2009/6/15 Simon Ward <address@hidden>:
> On Sun, Jun 14, 2009 at 08:34:27PM +0100, Lucy wrote:
>> > 2) This is Manchester Free Software not Manchester Open Source, its not
>> > even Manchester FOSS.
>> I suggest you read the article!
> I’m not sure the article is relevant to that comment, even though this
> thread began discussing it.

It is relevant because the article essentially spoke about overcoming
some of the differences between the two communities. We have so much
in common, that rather than focusing on the differences we should
stand up for each other.
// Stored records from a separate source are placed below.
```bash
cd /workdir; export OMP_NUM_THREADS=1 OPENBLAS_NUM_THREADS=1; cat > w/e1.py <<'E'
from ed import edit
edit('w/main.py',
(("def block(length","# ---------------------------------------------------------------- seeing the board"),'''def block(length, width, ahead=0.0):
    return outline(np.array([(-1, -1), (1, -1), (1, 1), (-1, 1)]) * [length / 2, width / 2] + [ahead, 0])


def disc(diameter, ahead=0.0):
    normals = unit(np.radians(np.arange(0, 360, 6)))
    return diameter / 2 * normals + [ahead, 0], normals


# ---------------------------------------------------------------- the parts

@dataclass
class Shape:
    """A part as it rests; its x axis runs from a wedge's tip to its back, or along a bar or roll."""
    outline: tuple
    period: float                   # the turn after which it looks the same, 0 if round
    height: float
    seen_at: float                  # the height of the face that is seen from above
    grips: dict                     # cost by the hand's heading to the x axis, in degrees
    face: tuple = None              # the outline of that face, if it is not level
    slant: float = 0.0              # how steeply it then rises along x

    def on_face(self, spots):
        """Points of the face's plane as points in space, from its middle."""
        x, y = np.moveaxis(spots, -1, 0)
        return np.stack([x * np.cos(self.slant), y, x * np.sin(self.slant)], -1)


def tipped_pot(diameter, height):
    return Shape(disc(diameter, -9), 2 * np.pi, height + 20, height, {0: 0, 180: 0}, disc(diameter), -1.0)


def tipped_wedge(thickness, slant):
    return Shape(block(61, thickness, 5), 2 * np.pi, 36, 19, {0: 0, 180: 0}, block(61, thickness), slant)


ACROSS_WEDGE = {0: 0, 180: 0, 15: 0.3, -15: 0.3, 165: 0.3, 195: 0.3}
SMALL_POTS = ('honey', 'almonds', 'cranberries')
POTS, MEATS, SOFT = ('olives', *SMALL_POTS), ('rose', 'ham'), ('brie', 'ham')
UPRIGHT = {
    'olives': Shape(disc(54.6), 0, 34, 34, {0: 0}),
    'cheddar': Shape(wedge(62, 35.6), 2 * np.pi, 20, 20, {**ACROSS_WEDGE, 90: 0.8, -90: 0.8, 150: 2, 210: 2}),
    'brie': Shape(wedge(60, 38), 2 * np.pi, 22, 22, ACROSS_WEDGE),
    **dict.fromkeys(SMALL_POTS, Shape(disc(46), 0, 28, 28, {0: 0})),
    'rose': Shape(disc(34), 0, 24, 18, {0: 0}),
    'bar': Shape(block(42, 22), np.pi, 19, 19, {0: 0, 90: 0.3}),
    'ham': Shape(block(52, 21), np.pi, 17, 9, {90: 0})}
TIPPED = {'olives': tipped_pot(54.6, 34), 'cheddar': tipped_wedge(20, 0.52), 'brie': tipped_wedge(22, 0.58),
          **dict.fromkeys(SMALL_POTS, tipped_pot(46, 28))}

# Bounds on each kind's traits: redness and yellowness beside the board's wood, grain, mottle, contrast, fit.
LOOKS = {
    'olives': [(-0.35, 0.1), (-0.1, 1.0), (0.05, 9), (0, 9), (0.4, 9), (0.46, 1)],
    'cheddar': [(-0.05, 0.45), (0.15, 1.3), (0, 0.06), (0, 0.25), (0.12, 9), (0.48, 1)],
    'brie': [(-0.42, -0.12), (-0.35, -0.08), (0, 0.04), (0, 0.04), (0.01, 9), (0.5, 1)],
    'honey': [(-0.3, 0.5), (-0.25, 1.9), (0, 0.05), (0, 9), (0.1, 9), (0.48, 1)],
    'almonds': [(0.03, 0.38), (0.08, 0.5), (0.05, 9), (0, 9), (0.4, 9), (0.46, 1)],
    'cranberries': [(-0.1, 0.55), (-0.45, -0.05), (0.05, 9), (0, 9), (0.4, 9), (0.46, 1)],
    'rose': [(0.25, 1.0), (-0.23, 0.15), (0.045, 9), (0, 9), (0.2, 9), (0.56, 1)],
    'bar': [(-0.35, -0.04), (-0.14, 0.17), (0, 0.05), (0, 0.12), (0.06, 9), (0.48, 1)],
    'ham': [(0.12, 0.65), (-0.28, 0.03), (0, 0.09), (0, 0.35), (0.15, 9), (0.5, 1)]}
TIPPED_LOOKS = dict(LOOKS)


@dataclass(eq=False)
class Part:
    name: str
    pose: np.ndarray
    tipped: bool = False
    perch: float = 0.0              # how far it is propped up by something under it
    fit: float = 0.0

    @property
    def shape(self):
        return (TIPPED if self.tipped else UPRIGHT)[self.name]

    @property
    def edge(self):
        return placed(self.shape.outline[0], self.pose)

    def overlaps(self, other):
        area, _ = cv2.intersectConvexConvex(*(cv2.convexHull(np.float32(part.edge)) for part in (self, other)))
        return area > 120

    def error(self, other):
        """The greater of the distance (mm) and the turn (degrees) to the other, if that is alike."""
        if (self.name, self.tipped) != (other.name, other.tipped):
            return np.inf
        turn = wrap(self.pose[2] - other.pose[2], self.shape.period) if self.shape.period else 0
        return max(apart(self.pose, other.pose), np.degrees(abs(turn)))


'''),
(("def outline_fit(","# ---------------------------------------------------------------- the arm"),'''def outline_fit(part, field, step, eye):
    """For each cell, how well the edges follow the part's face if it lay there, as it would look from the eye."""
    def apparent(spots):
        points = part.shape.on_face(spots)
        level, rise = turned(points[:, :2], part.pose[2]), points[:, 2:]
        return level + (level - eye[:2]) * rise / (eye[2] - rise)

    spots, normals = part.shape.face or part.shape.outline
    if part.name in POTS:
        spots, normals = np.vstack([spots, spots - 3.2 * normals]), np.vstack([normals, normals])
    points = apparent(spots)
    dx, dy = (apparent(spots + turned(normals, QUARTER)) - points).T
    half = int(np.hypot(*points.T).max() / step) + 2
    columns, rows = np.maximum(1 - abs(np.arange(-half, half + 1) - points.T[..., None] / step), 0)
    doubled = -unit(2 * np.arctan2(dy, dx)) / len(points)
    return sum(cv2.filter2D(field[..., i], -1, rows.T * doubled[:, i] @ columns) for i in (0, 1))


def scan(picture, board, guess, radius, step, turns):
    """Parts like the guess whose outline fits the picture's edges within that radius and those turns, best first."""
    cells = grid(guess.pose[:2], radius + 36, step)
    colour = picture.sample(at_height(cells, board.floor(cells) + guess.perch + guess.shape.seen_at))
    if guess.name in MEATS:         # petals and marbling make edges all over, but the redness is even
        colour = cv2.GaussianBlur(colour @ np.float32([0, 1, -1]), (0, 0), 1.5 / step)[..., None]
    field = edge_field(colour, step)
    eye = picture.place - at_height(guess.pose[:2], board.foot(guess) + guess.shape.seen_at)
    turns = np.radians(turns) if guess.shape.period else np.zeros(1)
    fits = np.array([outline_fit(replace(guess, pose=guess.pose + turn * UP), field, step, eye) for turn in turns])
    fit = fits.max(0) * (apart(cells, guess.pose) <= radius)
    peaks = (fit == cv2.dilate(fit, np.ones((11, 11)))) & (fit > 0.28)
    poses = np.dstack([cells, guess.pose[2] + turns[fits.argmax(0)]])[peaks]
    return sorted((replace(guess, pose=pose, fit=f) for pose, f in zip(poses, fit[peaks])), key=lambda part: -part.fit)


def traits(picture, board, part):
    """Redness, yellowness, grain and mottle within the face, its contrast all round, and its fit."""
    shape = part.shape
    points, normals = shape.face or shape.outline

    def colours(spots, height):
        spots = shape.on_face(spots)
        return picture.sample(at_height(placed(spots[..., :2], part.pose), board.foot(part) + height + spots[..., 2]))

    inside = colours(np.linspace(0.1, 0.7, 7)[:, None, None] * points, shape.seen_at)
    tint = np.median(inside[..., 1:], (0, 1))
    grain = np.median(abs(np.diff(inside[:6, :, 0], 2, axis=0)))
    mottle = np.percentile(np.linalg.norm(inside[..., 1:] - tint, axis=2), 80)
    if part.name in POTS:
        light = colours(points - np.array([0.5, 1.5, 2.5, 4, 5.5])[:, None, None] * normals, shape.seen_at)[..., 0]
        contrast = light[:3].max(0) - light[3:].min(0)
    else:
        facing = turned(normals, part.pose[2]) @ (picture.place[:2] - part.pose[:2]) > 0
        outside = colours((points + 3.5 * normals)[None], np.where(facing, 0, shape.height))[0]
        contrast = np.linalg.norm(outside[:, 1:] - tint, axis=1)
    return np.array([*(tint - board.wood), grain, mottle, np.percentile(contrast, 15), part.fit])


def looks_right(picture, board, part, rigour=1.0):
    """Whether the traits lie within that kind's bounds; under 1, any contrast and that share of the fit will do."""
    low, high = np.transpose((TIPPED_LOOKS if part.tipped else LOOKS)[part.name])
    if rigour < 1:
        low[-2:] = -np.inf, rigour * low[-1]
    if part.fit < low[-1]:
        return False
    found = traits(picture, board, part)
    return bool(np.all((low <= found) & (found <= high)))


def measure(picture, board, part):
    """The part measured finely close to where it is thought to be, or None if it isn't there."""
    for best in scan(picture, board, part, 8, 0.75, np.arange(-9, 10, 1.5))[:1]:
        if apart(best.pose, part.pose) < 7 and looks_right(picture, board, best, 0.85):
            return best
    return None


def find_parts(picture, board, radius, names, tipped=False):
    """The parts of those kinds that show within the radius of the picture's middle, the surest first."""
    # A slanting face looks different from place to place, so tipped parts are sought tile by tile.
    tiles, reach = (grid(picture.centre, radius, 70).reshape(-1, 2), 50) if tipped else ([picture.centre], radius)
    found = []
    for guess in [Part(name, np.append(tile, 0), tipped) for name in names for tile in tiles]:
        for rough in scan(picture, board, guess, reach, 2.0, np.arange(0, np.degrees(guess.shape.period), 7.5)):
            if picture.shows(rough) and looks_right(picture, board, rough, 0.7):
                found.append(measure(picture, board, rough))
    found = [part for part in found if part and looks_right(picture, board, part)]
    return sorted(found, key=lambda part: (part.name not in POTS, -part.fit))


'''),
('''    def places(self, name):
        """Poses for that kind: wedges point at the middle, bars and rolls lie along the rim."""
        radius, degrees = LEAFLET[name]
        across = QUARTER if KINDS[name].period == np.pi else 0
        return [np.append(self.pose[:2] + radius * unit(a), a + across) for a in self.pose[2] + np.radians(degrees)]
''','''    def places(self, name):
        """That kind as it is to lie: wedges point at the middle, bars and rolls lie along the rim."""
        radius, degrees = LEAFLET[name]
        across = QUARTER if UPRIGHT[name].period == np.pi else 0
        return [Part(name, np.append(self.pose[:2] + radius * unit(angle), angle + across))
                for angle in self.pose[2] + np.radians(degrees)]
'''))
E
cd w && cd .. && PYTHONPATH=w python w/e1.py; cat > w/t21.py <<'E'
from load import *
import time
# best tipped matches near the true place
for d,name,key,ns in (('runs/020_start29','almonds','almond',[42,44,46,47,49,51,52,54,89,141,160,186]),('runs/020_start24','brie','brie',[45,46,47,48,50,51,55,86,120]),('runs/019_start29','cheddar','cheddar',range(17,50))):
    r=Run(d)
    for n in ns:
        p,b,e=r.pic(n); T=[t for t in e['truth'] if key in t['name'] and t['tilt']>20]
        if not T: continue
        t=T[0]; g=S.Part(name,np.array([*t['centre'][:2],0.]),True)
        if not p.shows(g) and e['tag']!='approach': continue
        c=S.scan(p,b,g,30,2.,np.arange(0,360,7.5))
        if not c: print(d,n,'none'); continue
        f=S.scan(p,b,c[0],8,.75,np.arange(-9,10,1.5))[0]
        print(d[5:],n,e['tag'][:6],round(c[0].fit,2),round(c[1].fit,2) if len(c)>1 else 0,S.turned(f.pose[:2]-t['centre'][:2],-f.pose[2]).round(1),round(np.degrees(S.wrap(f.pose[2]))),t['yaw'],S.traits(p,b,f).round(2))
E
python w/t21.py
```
So no, while MFS is not an open source group
we still have a huge overlap with that community and should still
stand up for open source where that term is being used.

> The article talked about brand awareness and management and did not
> dictate how people should perceive them.  I think Manchester Free
> Software is still about free software primarily, and other terms such as
> “open source” and “FLOSS” are included where their goals (and public
> perception for that matter) align.
>> I agree, in my experience it is really confusing for people and I feel
>> that it's one of the strengths of Ubuntu, that they have created a
>> really strong, positive brand that people can easily understand.
>> Something like that for FOSS would be of real benefit (maybe like a
>> kite mark but more eye-catching).
> Unfortunately, Ubuntu seems to hold its brand in higher regard than
> freedom.  I therefore cannot support it.

When I talk to non-technical people about Ubuntu, I introduce them to
the 'brand' and I explain that Ubuntu means 'humanity to others' (they
always ask about the origin of the name even if I don't mention it at
first). They then immediately understand what it means, and that it
gives them freedom, in a way that is accessible and memorable for
them. So, yes I do believe that Ubuntu stands for freedom (although I
also agree that Canonical have made some really bad decisions
recently, separate discussion though).

Michael asked about the success of the four freedoms poster. Well, I'm
not sure that many people stopped to read it and I'm fairly sure that
those that did wouldn't have remembered it. I'm pretty sure they all
remembered the idea of 'humanity to others' though.